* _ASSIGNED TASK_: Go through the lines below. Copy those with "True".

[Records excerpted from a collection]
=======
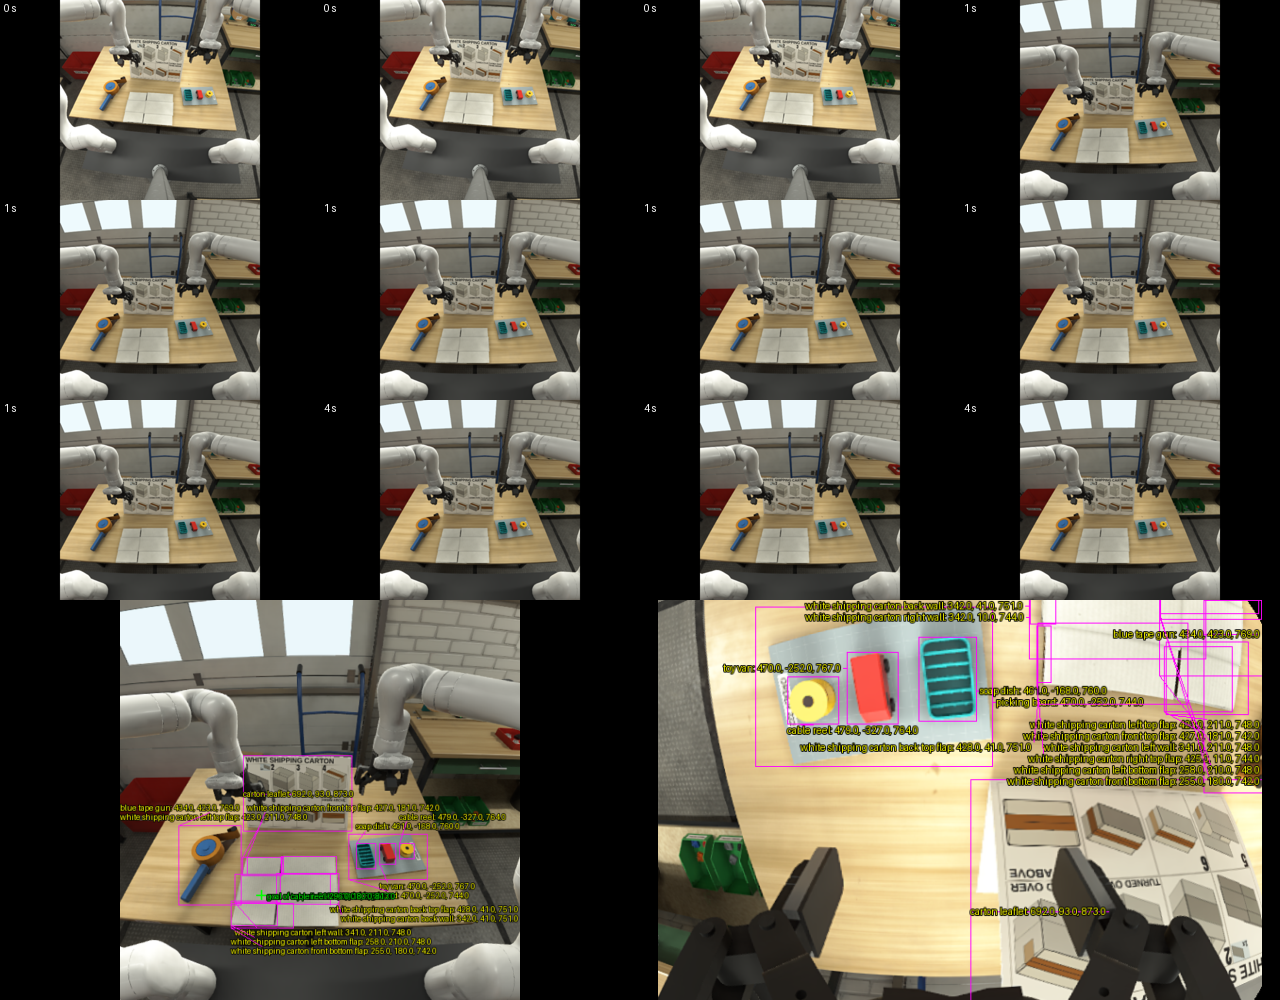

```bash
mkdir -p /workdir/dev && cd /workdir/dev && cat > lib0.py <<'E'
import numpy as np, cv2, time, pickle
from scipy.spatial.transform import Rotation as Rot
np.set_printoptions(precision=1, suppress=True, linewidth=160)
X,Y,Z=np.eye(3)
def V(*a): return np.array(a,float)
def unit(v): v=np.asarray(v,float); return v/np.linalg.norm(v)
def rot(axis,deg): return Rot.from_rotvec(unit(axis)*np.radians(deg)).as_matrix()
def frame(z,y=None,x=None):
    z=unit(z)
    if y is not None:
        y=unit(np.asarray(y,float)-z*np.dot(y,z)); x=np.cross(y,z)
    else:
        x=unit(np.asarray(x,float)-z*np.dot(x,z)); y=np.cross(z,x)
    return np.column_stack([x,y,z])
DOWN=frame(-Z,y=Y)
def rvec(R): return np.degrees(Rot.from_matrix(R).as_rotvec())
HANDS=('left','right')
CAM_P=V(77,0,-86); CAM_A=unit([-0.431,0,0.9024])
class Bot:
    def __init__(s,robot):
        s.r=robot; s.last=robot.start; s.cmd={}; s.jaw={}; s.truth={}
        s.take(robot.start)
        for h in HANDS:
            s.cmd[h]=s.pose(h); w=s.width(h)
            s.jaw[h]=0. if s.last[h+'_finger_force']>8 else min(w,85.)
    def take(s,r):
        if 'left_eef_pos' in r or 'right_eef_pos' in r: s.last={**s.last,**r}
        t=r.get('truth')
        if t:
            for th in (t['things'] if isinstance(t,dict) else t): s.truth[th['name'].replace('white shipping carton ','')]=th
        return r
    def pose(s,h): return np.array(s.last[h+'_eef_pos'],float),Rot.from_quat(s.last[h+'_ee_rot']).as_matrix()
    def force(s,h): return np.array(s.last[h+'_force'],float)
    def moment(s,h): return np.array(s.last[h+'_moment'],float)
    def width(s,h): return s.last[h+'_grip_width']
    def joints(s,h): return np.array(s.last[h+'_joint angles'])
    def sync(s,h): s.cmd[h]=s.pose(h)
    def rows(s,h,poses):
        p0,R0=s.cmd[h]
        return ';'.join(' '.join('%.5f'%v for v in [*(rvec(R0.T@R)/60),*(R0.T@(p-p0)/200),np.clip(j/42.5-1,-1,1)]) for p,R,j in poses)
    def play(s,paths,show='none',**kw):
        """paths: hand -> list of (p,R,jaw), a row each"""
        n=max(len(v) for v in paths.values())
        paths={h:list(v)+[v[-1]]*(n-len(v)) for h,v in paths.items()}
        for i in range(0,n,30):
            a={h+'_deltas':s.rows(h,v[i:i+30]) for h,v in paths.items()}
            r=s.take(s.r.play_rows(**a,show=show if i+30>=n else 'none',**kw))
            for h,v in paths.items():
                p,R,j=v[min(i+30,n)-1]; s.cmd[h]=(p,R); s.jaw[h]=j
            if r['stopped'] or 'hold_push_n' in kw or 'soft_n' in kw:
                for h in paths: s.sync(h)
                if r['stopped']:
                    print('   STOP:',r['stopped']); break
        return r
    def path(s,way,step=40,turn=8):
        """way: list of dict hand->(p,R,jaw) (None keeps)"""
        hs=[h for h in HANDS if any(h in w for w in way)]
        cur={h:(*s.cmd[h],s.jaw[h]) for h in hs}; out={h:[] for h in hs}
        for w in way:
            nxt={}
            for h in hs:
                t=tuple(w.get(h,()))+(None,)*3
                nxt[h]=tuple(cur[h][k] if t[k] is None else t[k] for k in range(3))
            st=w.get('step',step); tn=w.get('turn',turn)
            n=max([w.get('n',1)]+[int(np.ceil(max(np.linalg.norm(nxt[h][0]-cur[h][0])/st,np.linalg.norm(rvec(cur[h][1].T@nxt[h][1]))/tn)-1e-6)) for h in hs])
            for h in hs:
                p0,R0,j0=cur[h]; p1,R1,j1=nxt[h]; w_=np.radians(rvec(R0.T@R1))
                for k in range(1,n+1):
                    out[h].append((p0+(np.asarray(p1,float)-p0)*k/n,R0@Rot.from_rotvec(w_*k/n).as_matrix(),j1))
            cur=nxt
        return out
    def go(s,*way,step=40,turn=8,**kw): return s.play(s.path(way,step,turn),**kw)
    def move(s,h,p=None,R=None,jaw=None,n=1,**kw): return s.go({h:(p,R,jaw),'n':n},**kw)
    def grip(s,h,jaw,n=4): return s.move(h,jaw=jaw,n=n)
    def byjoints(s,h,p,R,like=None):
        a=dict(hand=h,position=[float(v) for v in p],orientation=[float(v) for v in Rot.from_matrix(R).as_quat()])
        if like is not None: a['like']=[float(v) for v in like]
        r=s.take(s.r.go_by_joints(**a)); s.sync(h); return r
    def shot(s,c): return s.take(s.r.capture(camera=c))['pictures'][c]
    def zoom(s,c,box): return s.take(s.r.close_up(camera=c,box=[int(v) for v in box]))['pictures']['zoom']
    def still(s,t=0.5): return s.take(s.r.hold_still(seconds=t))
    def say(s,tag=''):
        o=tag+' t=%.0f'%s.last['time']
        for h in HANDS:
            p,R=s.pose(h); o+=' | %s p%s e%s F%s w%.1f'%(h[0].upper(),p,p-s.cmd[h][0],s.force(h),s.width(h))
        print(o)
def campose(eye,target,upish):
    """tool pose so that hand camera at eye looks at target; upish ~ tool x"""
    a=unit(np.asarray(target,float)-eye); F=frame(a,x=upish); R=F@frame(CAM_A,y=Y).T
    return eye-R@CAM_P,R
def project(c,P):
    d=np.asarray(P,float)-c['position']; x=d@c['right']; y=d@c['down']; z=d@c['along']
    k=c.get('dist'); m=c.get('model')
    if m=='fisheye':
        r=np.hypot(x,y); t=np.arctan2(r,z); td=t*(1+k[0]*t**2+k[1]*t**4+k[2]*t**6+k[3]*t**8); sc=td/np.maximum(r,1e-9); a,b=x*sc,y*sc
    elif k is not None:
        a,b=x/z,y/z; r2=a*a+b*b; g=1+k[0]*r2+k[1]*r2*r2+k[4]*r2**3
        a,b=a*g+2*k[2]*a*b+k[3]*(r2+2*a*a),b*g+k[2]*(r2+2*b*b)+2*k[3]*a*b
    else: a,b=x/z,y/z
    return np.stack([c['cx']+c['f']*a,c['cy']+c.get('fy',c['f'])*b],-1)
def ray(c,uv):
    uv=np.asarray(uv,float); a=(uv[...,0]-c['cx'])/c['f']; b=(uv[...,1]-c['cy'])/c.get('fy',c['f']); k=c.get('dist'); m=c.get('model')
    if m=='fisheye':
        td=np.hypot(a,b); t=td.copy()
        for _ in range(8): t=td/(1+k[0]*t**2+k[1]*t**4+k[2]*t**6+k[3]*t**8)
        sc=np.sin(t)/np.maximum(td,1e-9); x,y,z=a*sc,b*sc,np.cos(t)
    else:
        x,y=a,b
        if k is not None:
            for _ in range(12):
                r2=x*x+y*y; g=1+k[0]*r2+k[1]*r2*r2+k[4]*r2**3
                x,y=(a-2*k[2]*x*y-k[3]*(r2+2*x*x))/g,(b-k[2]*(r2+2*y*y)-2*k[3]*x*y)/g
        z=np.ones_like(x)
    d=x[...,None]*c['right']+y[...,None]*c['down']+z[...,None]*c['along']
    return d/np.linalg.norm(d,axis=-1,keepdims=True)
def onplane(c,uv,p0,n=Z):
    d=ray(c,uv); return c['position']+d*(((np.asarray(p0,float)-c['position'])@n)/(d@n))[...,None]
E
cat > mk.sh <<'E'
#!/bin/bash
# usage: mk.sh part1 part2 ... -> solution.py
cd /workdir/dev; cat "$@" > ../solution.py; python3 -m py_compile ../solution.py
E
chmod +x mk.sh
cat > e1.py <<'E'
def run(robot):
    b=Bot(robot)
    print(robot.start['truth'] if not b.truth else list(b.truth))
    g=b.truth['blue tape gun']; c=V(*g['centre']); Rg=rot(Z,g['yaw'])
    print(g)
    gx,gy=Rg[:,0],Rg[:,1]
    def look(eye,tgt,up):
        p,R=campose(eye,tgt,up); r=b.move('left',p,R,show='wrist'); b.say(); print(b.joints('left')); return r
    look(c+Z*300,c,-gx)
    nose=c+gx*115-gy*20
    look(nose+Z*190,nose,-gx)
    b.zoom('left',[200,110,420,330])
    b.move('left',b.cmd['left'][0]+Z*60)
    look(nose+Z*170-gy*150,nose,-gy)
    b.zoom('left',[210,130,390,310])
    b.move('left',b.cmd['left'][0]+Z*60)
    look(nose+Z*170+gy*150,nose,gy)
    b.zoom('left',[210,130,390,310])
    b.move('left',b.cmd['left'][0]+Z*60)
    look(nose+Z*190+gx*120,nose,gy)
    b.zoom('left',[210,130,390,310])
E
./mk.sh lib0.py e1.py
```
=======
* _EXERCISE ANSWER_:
np.set_printoptions(precision=1, suppress=True, linewidth=160)
    return d/np.linalg.norm(d,axis=-1,keepdims=True)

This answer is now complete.